This historic release of a simultaneous performance by David Tudor and John Cage of Rainforest II and Mureau, recorded live by Radio Bremen on May 5, 1972, preserves the only surviving performance of the second of Tudor’s “Rainforest” series. In addition, it documents one of the precious few recorded collaborations between these two visionaries.

In 1970 Cage composed the piece called Mureau, in which phrases from Thoreau’s journals (in particular, passages which touch on the subject of music) are used as the springboard for an elaborate collage. The resultant fabric combines elements of sense and nonsense, as it veers between contextual meaning and a sort of abstract, linguistic vocalise.
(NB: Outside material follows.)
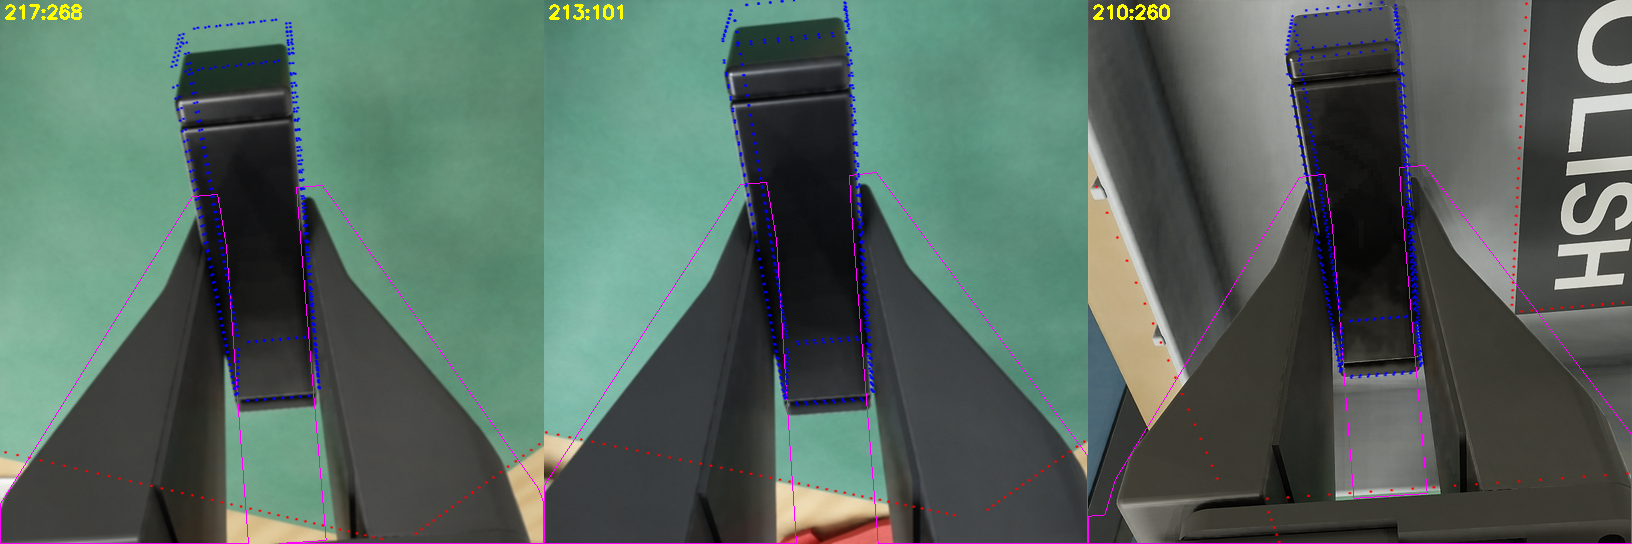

In Cage’s public readings of Mureau, he explored a number of performance variables-differences in tempo, vocal timbre, pitch, register, and dynamics. A similar range will be apparent, in fact, when listening to this recorded performance. This simultaneous performance of Mureau and Rainforest II took place in a large concert hall before an audience, rather than privately in a recording studio. Whereas in other performance realizations (such as their legendary Indeterminacy collaboration) the two men had been placed in separate isolation booths, here the two shared the same performance space, so that each could hear and see the other person’s activity. In fact, Cage and Tudor sat quite close to one another at the center of the stage, Cage performing Mureau as a four-channel realization—one live channel against three pre-recorded tracks, all of them his own voice—and Tudor actively engaged in real-time processing of Cage’s vocal material, using it to generate electronic loudspeaker-filter events.

Essential listening for anyone interested in the work of either composer.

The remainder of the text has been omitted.